In order to effect a contact closing operation, the connector 1 is lowered from the position shown for example in FIG. 1 toward the bushing 2. An initial stage of closing is depicted in FIG. 2. The position represented in FIG. 2 is such that the lower end of insulating portion 5a of the contact pin 5 is immediately adjacent the upper end of hollow contact 17.
A subsequent stage in a closing operation is shown in FIG. 3. In this figure the lower end of the conducting portion 5b of the contact pin 5 is adjacent to the upper end of contact 17. In FIG. 3 an arc represented at 29 has been established which in turn establishes a flow of current through the flexible conductor 28, the fixed coil 27, the conductor 11, and the winding of the associated transformer. This flow of current imparts an upward force to the steel armature 24 and in turn to the contact 17, the tube 20, and the snuffer 21.
FIG. 4 depicts the contact 17 in its upper position due to the action of the magnetic means comprising armature 24 and fixed coil 27, the upper limit of travel being determined by engagement of shoulder 18 on the contact 17 with the shoulder 19 forming a part of metallic sleeve 13. Of course flexible conductor 28 extends and allows the metallic armature 24 to move upwardly from its lower position depicted in FIGS. 1, 2 and 3 to the upper position shown in FIG. 4. This movement through the agency of insulating link 25 drives the contact 17 into enveloping relationship with respect to the lower end of the conducting part 5b of the contact pin 5, the lower portion of the contact pin 5, designated 5a, being disposed within the tubular contact 17. In this condition the contacts 5b and 17 are closed and the arc is extinguished.

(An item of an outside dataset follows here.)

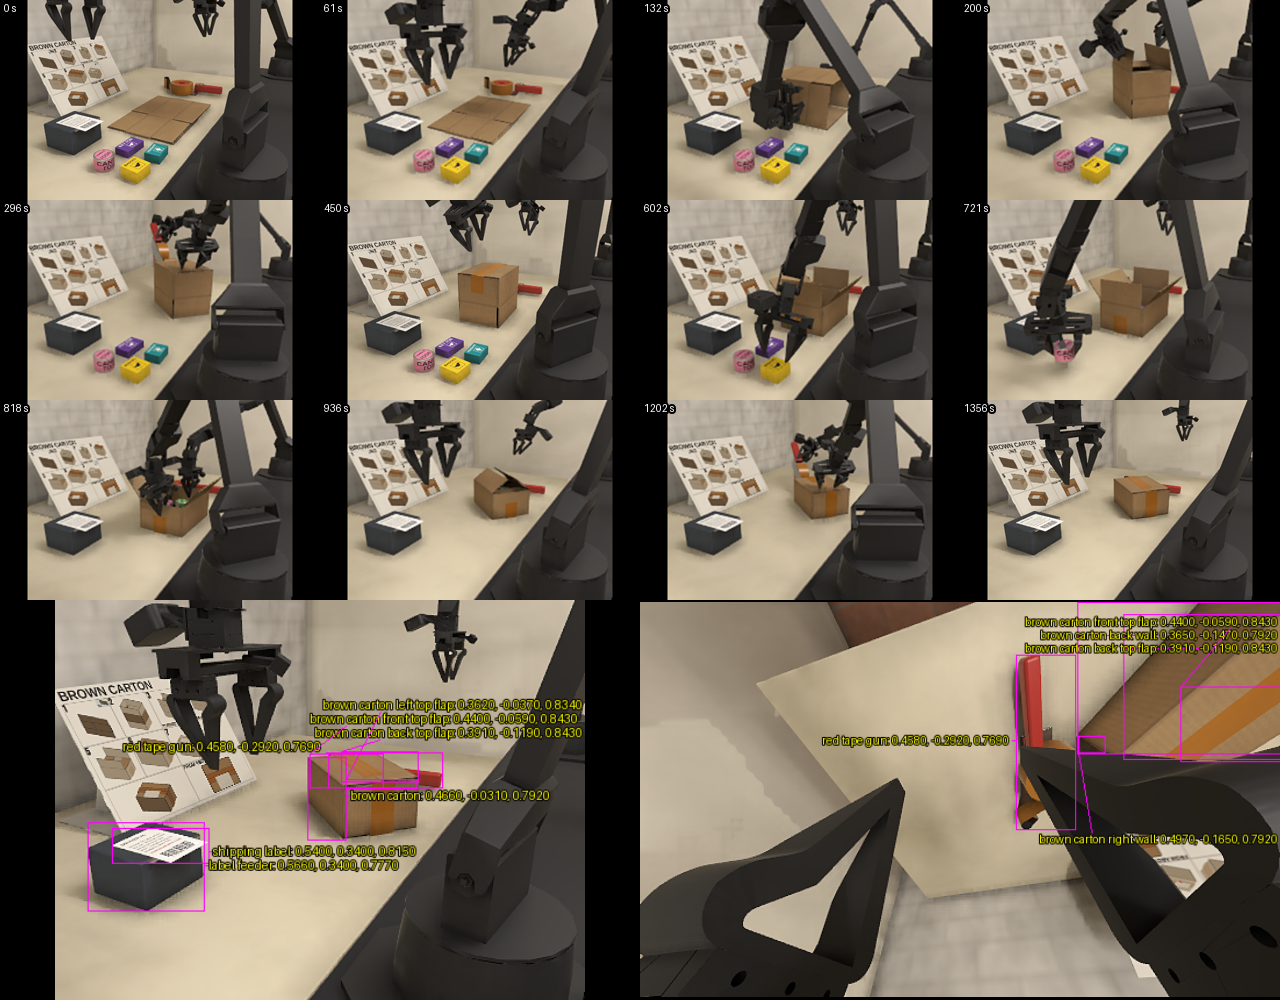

Thus by the invention it is apparent that the quick upward travel of the contact 17 from the normal position shown in FIG. 3 when the arc 29 is initially established to the upper position represented in FIG. 4 substantially reduces the duration of the arc and in turn substantially limits the formation of gas within the support structure comprising the bushing 2. By this means internal pressures are limited and effectively controlled and damaged to the bushing 2 substantially minimized or eliminated. Furthermore since the arcing time is substantially reduced, the deleterious effects of arcing between the contacts 5b and 17 are minimized.
FIG. 4 shows the contacts 5b and 17 fully closed. This figure however depicts the housing structure 6 and 7 in the positions which these parts occupy just prior to a fully closed condition. Thus with the parts in the positions represented by FIG. 4, the elbow connector 1 is lowered until the surface 6a of the housing 6 engages the surface 9a of the bushing housing insulating material 9. When these surfaces come into cooperative engagement, the parts occupy the normal positions depicted in FIG. 5 and the circuit is completely closed.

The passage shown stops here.